話が逸れたが、ともかく「お友達内閣」は珍しいものであり、よほどのことがなければ実は生まれるものではない。
 
それではこの政権最大の難局という「よほどのこと」に総理は「お友達」で固める選択をするだろうか?
 
私はそうはしないと考える。注目したいのは約10年前の第1次安倍改造内閣の人事だ。このとき安倍内閣は閣僚のスキャンダルで非難の嵐、年金問題と相まって参院選で惨敗し、死に体だった。そうした状況のもと安倍総理が行った閣僚人事は古典的な「挙党一致」型だった。官房長官を盟友の塩崎恭久氏から直言タイプの与謝野馨氏に代えたのをはじめ、閣僚はきれいに派閥均衡、党全体のバックアップを供給できる体制をアピールした。一方で党の人事は「挙党一致」とは言い難い。幹事長に親密な麻生太郎氏、政調会長に盟友の石原伸晃氏を起用した。内閣・党全体を見ると単純な「挙党一致」というより、「『お友達』エリアを残した挙党一致体制」と形容するべきだろう。このときの人事を手がかりに今回の改造を考えるとある程度見通しが浮かんでくる。つまり、今次の人事で指すところの「骨格」とはここで言う「お友達」にあたり、そうしたエリアを温存しながら挙党一致体制を構築することが考えられるということだ。そのようなことから考えれば、第2次安倍改造内閣でみられた「岸田派偏重」や「石原派冷遇」、あるいは現内閣の「谷垣グループ冷遇」のような現象は考えづらい。どの派閥にもポストが行き渡る人事が行われるのではないか。
 
ここから先はいささか各論に亘る。まず、参院の扱いだ。
 
先の通常国会参院は大きな得点をあげた。つまり、「テロ等準備罪」法案について会期延長が当然視されるなかで、力ずくで会期内の成立を遂げたのだ。その功績は官邸にとって大きいはずだ。立役者と言われるのは参院自民党の実力者である吉田博美幹事長であるが、余人をもって代え難い以上吉田氏自身の入閣はないだろう。吉田氏に近い松山政司参院国対委員長の入閣がかなりの程度考えられる。その他、中川雅治参院副会長も有力候補だ。
 
今年に入って起きた党内政局で目立つのは麻生派山東派谷垣グループ離脱組による派閥再編である。
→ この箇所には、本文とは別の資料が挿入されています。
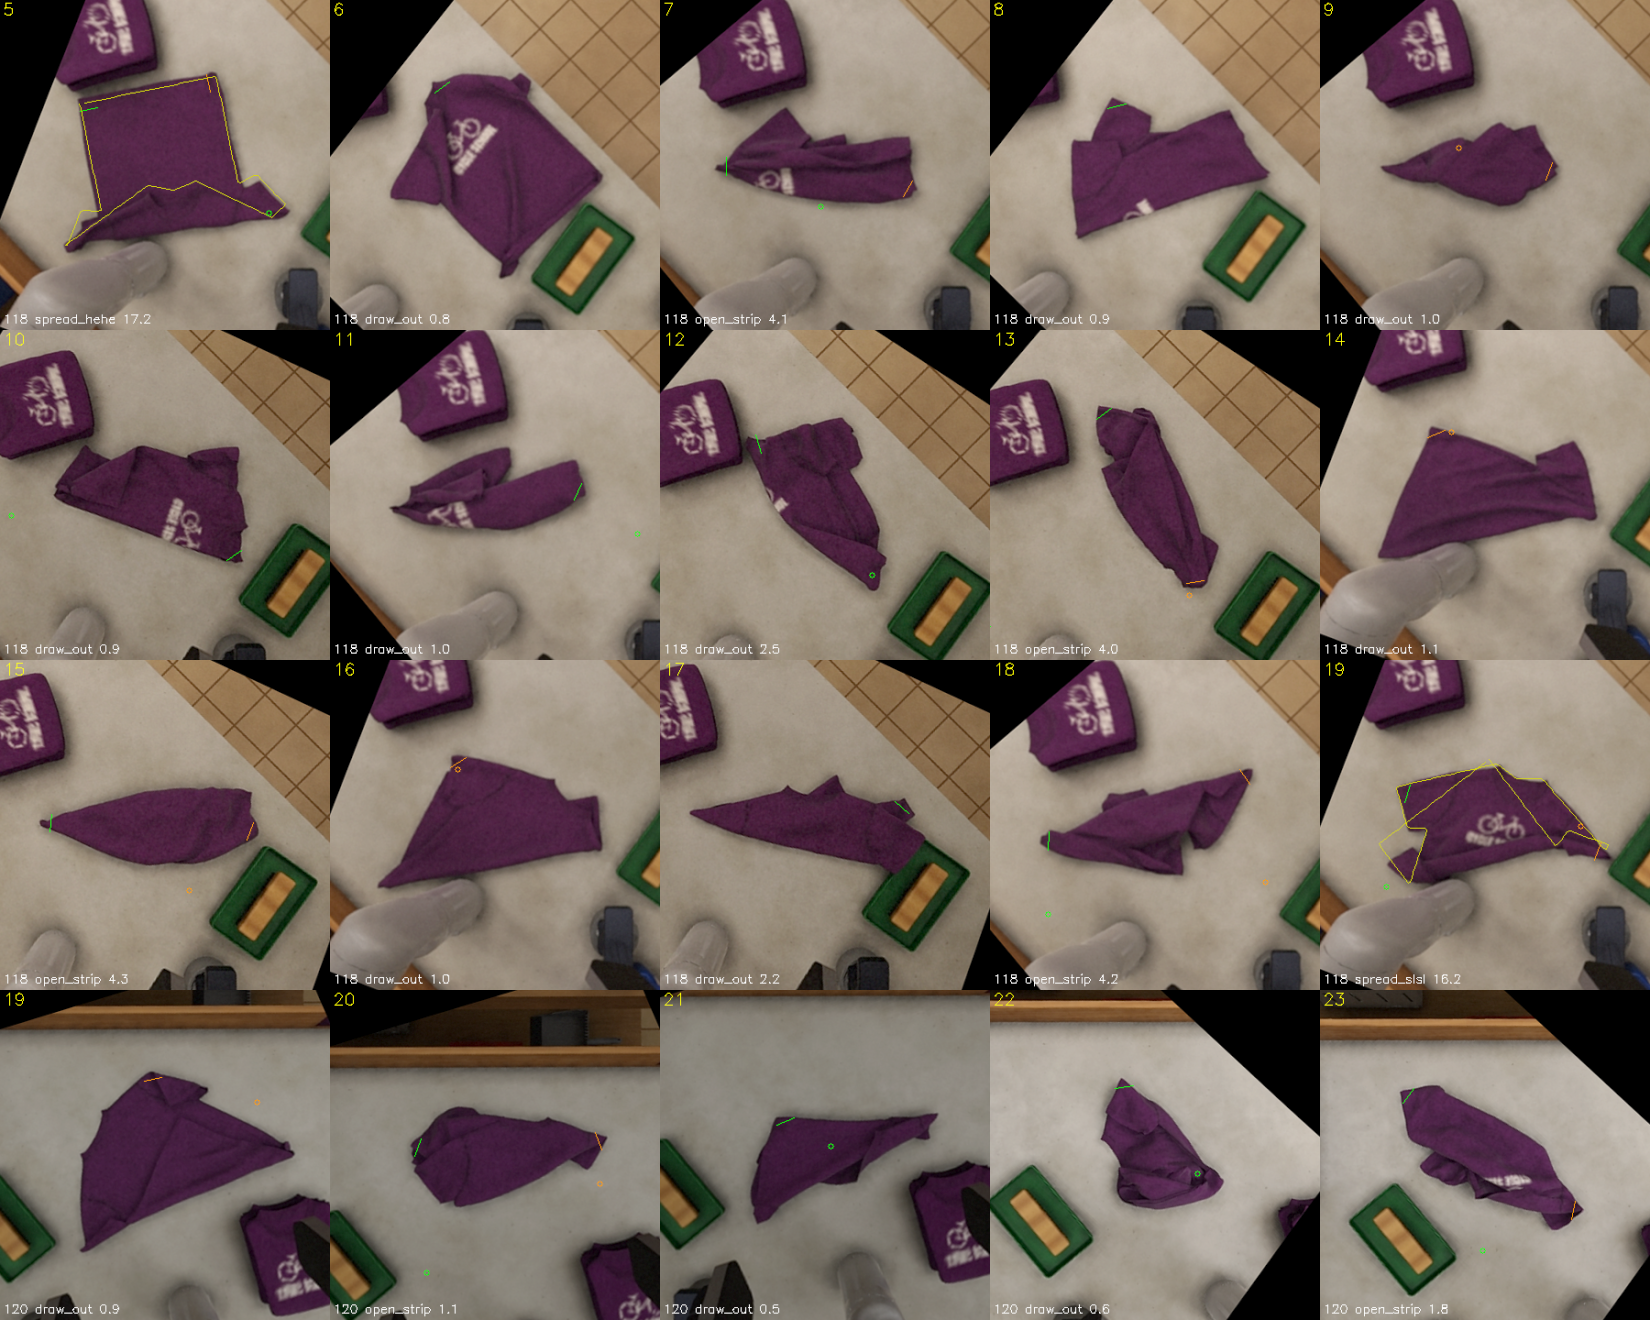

党内第二派閥となった麻生派が人事でも厚遇を求めるのは間違いない。もっとも、先述したように「挙党一致」体制の構造ではあまりにも露骨な厚遇人事は考えづらいだろう。
 
麻生氏が強く推すとみられるのは、旧山東派の議員だ。自らの領袖としての求心力を確保するためには派の基盤を固める必要がある。そうしたことを考えれば、自らの系統とは異なる議員の入閣にも配慮をしなければならない。旧山東派から伊藤信太郎北川知克両氏の入閣は十分考えられる。その上で派から適当な人数が入閣するのではないか。
 
「挙党一致」をアピールする上でウィングを広げる必要があるのが石破派と谷垣グループとなる。石破派からは現在山本有二農水相が閣内にいる。総理にすれば自らとも親しい山本大臣は留任させたいところだろうが、過去に発言が問題視されたこともある山本大臣を残すことは難しい。改造にあたっては親しい田村憲久氏、あるいは伊藤達也氏辺りの起用が考えられる。
 
次に谷垣グループ。総理が谷垣禎一前幹事長を深く信頼していることは間違いない。政権発足時から敬意は変わらず、また谷垣氏のほうもそれに応えて仕事をしてきた。が、派閥への対応は不思議なほどにそれに見合わない。現内閣も谷垣氏が幹事長から外れるや、佐藤国対委員長、中谷防衛相などが外れ、入閣者はゼロとなった。いわば同派は「冬の時代」にある。今回の改造ではそうしたところにも配慮をするものと考えられる。中谷氏の再入閣の可能性に加えて、あえて「万年待機組」逢沢一郎氏の入閣を予想したい。
 
さて、今回の人事でもっとも話題をまいているのは、小泉進次郎氏の入閣のありやなしやだ。小泉氏は否定しているが、人事を決めるのは総理である。何が起きるかはわからない。
 
小泉氏を入閣させるというのは、内閣にとってはメリットしかない。人気を引き寄せることができるのもさることながら、派手なポーズと裏腹にそつのない仕事をする小泉氏ならば実務家としても手腕を期待できる。総理は過去に総裁経験者の谷垣氏を幹事長にしたり、副総裁経験者の大島理森氏を衆院予算委員長に起用するなど、人事の「序列」に対しては柔軟な感覚を持っている。当選3回の小泉氏が入閣する可能性も十分にあるのではないか。この場合問題になってくるのは小泉氏が閣僚を引き受けるかどうかだろう。ことの次第では小泉氏の判断が問われる人事となる。
 
以上、つらつらと内閣改造について思うところを書いてきた。曖昧に見えるところはあえて曖昧に書かせていただいた。外すのが嫌だからである。外れるのは悔しい。途中に記したように、この時期の報道はめまぐるしく変わり、予想も無様なまでに外れてゆく。そうは言いつつも、ここまで固有名詞も出して書けば当たる部分と外れる部分はそれぞれ出てくるに違いない。8月3日は私のようなマニアの予想が無残に屍を晒す日になるだろう。
 
ここ数年はそんな悲惨な体験を何度もしている。それでもこうした予想をする理由は何よりも楽しいからだ。『自民党戦国史』で知られる伊藤昌哉が楽しみにしていたのは、各派の入閣候補を見て、人事の枝ぶりを考えることだったという。伊藤ほどの才覚はないけれども、その気持ちはよくわかる。
 
やや説明的に書いたが、それはあまりこうしたことに関心がない、よく知らない、という方にも読んでいただけるように書いたためだ。この楽しみを知っていただき、多くの「予想の屍」を招き寄せ、私の外れが目立たぬようになればありがたい。人事の予想というまことにくだらなく、楽しい遊びへの参入者がさらに増えてくれれば嬉しい限りである。